悪が世界の4分の1を支配するトレーター・ユガは、1,296,000年間続きます。
悪が世界の4分の2を支配するドヴァーパラ・ユガは、864,000年間続きます。
悪が世界の4分の3を支配するカリ・ユガは、432,000年間続きます。
これらの存続年数は、それぞれ108の倍数になっています。サティヤ・ユガは108の16,000倍、トレーター・ユガは108の12,000倍、ドヴァーパラ・ユガは108の8,000倍、カリ・ユガは108の4,000倍です。
カリ・ユガは、 グレゴリアン暦いうと、紀元前3,102年1月23日に始まったとされています。現在は西暦2016年ですので、まだおよそ426,880年もカリ・ユガが続くことになります。平和な時代が早く到来することを切に願うわたしたちにとっては、気の遠くなる話かもしれません。しかし、古代の聖者たちは、悪の支配するこの時代に生まれることを希求していました。それは、この時代に生まれた人は、神の御名(みな)・マントラを唱えるだけで、悟りに達することができると言われるからです。
この時代に生まれた幸運を生かして、新たなよい一年をお迎えください。

参照:
Swami Jnaneshvara Bharati, Meaning of 108 beads on a mala, http://www.swamij.com/108.htm
Wikipedia, “Kali Yuga”, http://en.wikipedia.org/wiki/Kali_Yuga

  1. 薗田さま:「9」には不思議な因縁がありますね。私は音楽を聴くのが好きなのですが、ベートヴェン、シューベルト、ブルックナー、マーラー、いずれも番号つき交響曲は9番(マーラーは10番の一部がありますが)で遺作となっています。とくにブルックナーは9番を「愛する神」に捧げました。カトリックの伝統文化の中に生涯を捧送ったこれら作曲家たちにも、「9」という数字を通して、神の神秘が啓示されたのかもしれませんね。それでは良いお年をお迎え下さい。

  2. 「9」は、日本では忌み嫌われる意味合いがありますが、実はとても神秘的な数字ですね。数学的にも、9の倍数の各位の和は、必ず9になるという性質がありますが、とても不思議です。今年一年間ありがとうございました。良いお年をお迎えください。

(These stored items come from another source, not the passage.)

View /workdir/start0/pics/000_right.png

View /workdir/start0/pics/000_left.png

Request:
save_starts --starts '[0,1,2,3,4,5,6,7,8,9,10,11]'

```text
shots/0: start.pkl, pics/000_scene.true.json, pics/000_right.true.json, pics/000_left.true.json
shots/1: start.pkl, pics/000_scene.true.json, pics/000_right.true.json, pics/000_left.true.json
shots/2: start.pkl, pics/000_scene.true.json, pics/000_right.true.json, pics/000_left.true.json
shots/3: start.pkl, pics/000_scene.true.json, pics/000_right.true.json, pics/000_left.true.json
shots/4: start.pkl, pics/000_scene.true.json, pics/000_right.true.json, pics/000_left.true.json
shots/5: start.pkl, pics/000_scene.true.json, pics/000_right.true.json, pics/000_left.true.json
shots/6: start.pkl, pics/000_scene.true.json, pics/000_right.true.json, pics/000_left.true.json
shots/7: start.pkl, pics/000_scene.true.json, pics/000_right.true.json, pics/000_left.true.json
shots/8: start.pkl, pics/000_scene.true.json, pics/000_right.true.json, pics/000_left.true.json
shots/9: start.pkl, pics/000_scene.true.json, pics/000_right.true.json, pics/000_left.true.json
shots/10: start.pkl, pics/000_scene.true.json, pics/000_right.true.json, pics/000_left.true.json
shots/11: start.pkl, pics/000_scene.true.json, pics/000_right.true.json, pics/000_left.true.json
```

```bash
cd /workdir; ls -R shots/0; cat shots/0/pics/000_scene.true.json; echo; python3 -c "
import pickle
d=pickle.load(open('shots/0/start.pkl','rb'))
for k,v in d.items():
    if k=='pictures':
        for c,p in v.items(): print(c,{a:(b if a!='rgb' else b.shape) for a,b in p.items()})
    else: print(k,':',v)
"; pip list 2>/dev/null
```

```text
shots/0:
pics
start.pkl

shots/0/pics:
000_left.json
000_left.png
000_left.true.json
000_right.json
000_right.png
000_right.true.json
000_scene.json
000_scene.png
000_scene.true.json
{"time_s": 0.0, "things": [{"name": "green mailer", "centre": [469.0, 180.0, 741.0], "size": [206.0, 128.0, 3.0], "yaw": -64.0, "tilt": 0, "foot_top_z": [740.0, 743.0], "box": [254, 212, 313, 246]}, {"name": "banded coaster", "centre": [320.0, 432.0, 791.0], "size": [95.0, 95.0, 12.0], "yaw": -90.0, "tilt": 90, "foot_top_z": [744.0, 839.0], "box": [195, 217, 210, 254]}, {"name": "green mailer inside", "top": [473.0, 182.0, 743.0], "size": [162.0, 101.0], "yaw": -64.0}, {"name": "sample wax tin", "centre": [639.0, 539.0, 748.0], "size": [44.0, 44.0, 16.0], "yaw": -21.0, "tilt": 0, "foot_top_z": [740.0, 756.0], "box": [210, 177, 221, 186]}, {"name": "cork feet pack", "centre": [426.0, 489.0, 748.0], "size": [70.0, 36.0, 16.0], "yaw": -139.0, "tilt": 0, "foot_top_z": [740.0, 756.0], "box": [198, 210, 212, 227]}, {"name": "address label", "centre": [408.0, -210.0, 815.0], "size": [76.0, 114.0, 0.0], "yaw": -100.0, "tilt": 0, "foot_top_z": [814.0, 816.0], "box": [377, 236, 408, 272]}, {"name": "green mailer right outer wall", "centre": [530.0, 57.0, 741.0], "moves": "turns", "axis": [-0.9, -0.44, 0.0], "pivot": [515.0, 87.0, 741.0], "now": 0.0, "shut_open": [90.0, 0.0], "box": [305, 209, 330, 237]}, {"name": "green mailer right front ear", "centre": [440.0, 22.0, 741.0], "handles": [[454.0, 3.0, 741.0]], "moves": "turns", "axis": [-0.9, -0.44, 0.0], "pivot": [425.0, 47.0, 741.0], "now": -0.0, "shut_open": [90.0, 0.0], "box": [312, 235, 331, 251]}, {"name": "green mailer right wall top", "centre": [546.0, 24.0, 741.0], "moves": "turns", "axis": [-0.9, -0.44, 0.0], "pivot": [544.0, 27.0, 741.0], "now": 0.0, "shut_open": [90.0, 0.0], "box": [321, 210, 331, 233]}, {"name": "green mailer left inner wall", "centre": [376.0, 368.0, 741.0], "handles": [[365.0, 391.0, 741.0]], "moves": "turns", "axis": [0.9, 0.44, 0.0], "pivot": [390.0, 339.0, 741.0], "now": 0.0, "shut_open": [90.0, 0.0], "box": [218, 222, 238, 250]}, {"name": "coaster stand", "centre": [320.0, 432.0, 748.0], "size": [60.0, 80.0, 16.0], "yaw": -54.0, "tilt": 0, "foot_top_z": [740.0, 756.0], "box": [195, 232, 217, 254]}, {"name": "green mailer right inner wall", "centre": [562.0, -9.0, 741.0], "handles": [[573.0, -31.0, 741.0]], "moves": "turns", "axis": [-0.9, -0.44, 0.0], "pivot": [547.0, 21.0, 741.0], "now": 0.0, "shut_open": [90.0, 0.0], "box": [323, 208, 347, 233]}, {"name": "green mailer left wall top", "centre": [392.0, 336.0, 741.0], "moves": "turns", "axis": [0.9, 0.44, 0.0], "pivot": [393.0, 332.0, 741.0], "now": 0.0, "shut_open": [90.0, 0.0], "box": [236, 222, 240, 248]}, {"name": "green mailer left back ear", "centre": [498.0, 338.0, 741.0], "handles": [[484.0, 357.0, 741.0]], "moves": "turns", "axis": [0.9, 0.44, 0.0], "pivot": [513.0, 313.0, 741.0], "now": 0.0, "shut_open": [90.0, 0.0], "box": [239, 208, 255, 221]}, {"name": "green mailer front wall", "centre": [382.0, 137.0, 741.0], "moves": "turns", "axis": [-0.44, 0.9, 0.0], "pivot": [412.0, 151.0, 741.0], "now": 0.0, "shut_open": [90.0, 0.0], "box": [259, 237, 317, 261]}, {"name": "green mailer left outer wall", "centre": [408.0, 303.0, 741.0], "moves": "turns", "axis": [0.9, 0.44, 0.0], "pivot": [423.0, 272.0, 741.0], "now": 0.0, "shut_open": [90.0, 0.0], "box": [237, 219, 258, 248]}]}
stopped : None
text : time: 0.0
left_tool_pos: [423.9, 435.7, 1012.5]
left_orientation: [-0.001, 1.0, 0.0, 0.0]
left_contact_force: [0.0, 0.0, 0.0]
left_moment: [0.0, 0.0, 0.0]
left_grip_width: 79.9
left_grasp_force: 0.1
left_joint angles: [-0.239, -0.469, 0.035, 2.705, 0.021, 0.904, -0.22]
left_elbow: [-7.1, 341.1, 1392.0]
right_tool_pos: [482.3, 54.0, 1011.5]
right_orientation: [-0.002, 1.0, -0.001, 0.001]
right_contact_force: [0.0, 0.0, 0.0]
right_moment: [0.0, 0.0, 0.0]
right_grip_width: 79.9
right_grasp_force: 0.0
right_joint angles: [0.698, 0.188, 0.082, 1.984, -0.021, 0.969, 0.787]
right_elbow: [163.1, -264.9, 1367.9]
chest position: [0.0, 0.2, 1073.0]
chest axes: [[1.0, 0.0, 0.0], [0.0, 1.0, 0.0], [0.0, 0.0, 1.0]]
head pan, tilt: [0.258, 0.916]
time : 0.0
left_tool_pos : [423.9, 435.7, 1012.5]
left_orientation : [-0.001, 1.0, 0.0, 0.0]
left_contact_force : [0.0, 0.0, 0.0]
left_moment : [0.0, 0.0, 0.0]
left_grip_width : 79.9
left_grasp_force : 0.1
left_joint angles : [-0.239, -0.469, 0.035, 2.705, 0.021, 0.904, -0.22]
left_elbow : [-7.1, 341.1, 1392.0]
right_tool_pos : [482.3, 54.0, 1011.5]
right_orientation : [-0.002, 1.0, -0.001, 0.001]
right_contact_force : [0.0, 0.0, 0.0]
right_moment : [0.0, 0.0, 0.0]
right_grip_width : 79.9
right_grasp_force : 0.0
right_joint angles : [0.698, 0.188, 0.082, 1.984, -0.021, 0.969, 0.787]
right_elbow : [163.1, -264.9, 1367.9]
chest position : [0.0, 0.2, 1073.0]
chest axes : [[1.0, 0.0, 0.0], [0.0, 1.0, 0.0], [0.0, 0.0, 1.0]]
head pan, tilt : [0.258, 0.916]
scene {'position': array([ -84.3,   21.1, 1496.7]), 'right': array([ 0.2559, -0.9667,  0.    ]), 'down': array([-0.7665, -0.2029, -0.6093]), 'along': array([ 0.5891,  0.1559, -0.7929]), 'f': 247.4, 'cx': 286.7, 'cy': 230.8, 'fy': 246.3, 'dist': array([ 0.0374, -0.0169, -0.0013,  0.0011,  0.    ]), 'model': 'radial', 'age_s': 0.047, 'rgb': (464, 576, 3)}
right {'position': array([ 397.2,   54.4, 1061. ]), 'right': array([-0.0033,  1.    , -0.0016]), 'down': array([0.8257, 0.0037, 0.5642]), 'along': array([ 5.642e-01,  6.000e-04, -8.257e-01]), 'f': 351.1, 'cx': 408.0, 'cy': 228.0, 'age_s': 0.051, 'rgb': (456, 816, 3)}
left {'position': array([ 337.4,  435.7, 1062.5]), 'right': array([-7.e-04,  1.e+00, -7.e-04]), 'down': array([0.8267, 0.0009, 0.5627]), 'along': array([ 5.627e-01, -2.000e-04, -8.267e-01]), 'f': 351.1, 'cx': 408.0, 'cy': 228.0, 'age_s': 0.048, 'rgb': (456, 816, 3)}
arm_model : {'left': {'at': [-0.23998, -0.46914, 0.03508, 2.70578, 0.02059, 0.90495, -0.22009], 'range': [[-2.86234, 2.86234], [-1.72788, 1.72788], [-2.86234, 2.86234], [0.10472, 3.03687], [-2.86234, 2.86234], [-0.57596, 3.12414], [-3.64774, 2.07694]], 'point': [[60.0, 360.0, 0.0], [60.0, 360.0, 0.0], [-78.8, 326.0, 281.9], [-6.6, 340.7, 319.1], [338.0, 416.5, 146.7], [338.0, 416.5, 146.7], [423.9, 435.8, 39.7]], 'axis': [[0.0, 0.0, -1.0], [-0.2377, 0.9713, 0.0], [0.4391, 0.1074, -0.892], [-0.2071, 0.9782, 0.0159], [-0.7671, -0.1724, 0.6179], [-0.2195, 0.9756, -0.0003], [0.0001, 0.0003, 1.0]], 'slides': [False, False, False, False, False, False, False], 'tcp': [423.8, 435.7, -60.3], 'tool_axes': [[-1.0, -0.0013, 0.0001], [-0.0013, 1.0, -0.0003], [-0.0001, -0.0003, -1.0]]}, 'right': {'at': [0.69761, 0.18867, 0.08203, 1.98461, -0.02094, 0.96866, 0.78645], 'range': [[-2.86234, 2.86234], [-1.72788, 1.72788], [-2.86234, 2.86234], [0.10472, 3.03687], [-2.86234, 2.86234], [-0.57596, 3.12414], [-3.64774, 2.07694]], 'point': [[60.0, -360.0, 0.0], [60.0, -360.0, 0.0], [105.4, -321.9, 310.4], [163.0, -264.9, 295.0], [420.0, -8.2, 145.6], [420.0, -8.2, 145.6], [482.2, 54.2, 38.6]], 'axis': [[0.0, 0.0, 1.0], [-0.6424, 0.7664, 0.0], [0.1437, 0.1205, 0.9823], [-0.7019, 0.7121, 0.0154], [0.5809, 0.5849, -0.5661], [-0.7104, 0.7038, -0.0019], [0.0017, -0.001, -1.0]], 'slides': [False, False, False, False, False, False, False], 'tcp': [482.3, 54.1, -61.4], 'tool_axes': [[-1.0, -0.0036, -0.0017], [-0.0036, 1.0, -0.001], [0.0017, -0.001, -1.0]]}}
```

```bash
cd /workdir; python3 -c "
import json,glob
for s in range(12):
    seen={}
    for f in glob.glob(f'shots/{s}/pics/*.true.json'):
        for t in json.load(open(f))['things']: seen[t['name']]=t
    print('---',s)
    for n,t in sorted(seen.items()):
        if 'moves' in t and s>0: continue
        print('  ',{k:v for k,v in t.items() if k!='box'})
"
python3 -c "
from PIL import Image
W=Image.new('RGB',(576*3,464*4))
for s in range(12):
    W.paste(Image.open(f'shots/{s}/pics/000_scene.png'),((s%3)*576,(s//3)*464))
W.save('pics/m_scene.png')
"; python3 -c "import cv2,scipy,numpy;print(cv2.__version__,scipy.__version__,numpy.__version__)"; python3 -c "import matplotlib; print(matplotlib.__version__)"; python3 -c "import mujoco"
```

  3. 謹賀新年、今年もよろしくお願い申し上げます。108は、奥深い意味が含まれているようですね。今後も色々とお教えください。

  4. あけましておめでとうございます。インドでは、太古から9の数が神聖視されてきましたが、自然界でも、9を基準に考えてみると(9進数)、新たな自然法則が見えてくるかもしれないですね。本年もどうぞよろしくお願い申し上げます。